花色映在她的臉,那是仿佛可以洇濕云霞的色澤,花瓣上的露珠經她那么一送,爭先恐后地抖落。
梁孟冬難以置信地抬眼看十音,忽地想起初見她的那個秋日。
那天她的目光就和此刻一樣,直直鎖著他,眸子里的笑意關不住,就要流淌出來。
“正式表白一下愛意,什么語言都盛不滿,這些天,特別委屈你……”十音頓了頓,“不對,是這些年。”
梁孟冬輕嗤,接過來捧著。
他嘴角是掩藏不起的笑:“不是地下情?那么囂張?”
“天沒亮呢,不怕。”十音順著他說:“再說,你讓我學著點的啊。”
他瞪她:“像在罵人,怪我從沒給你買過。”
男人收玫瑰,算什么路數。
“那你以后給我買,記得要斥巨資,這捧花了我50元,”十音告訴他:“南照的花便宜。你也不用那么保守,誰送有什么分別,你還是我追到手的呢。”
“有臉說?”
十音看這男人收花后的局促樣,格外心動,回座后一把搶過他的手。
梁孟冬還沒反應過來,卻見她俯低身,唇往他手背上飛快啄了一口,又迅速抬起頭。
他身子僵了一瞬,目光撞進她的眼里。
“不要總是氣呼呼的,雖然也很可愛,你說的話,我都記在心里的。”十音說,“我現在才知道,原來你那么喜歡我,你從前都不說……又想想,你真不走運,偏偏喜歡我,除了我這個混蛋,誰忍心辜負你。”
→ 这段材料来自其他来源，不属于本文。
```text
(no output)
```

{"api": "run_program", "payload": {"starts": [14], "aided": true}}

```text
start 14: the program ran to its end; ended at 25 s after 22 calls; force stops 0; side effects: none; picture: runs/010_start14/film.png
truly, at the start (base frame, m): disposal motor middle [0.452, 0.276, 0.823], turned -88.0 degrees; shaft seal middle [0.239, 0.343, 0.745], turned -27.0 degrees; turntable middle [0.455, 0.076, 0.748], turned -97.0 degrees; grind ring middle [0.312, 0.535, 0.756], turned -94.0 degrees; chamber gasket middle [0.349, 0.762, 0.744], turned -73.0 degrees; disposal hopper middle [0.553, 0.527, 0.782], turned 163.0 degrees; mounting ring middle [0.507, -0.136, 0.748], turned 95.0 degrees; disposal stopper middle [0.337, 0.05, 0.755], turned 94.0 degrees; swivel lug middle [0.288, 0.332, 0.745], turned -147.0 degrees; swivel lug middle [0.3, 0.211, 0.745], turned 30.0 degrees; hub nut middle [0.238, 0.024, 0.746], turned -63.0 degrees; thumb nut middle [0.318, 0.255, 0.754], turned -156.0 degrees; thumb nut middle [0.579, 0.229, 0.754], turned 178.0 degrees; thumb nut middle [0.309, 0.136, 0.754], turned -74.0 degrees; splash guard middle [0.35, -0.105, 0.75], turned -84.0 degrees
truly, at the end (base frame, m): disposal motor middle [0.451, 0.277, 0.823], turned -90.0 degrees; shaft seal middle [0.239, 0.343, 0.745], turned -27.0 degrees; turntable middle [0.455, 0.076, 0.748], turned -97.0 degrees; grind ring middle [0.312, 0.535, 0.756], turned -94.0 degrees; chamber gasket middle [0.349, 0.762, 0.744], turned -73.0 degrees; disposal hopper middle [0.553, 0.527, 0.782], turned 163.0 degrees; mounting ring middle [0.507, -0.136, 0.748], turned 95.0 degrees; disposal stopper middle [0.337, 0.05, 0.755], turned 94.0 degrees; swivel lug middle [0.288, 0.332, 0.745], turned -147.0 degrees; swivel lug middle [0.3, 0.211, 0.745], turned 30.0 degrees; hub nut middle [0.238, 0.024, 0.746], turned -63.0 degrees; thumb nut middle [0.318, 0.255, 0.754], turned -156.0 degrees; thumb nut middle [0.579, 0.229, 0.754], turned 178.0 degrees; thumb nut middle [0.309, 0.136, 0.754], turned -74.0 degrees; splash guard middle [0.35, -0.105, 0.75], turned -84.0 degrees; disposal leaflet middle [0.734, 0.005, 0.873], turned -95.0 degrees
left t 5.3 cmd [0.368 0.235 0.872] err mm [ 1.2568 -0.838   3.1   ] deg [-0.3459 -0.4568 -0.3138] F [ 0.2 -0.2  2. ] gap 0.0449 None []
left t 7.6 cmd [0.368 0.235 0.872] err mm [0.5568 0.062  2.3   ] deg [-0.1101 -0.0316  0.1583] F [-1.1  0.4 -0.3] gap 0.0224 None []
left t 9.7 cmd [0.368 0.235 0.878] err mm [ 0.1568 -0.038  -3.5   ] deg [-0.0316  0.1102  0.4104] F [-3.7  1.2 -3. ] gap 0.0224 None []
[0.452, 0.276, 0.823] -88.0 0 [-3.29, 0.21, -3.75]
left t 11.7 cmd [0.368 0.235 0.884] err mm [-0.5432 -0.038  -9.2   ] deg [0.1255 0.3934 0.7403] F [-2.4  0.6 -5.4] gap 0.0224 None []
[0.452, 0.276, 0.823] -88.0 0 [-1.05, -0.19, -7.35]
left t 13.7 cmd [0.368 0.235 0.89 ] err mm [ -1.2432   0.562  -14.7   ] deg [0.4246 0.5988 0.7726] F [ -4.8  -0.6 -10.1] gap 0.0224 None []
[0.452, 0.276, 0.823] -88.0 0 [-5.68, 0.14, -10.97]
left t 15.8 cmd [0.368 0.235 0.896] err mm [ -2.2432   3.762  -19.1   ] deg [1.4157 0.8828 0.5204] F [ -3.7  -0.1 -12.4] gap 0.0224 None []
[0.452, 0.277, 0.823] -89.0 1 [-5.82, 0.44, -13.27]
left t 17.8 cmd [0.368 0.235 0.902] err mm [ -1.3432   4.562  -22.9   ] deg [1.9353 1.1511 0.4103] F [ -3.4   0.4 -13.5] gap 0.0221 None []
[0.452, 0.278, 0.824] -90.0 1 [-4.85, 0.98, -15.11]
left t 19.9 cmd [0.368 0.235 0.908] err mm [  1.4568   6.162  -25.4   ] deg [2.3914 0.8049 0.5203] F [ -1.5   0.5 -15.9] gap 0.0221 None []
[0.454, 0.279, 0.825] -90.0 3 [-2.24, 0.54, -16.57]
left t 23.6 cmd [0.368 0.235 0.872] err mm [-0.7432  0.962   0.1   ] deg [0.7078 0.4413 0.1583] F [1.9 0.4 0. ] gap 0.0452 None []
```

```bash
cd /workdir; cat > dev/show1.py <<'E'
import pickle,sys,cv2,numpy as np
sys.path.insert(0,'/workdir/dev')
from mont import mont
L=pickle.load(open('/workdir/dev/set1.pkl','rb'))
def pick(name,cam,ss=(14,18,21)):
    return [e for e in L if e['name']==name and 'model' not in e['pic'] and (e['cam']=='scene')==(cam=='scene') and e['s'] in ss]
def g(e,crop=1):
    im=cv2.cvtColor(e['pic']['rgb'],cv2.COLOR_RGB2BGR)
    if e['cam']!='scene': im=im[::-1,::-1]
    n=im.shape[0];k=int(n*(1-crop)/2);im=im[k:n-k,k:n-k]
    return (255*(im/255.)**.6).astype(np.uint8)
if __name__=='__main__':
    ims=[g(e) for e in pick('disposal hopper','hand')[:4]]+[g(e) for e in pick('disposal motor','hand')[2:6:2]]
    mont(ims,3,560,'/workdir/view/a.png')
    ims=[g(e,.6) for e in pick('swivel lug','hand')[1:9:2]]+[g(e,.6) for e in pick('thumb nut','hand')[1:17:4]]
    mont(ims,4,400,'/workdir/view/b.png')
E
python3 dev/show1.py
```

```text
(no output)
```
他抿抿唇,勾起的嘴角收不住:“你可以再自戀一點……”
怎么有這種人,話都被她說完了,還怪他不說!
她笑著答:“不敢。”
十音凝視著他,他看見她漆黑睫毛像被水濡濕過,熹光黯淡,明眸卻閃亮。
“一早嘴抹了蜜,”梁孟冬恨恨的,“是不是快上班了?趕緊哄完,趕緊打發走。”
“我已經說了,你太聰明了很危險!”十音大笑。
不再是陪著小心的混蛋樣,記憶中的調皮相慢慢回來了,還往他手心里撓了顆心的形狀。
十音沒有著急開車,輕柔地替他揉著左手手腕。心里在琢磨,發什么誓都沒誠意,都配不起他的守候。
剛才在機場,孟冬分明就想親她,結果云隊那家伙一搗蛋,惹他生了氣;吻手那刻她又想,應該再主動些的,遲疑了一瞬,在想那么多年……不熟練了。
結果失了最好的下手之機,她太差勁了,十分懊惱!
表白完,車廂的氣氛竟然有些尷尬,孟冬很沉默,只是噙著笑意注視她,也不說話。
十音催促了聲:“你為什么一直不吃早飯,是嫌棄嗎,馬上要涼了。”
她暗暗決定,今晚下了班,帶孟冬上山,賞夜里的冬櫻。最重要是空山人稀,夜半只聽得見泉聲,于她而言很安靜。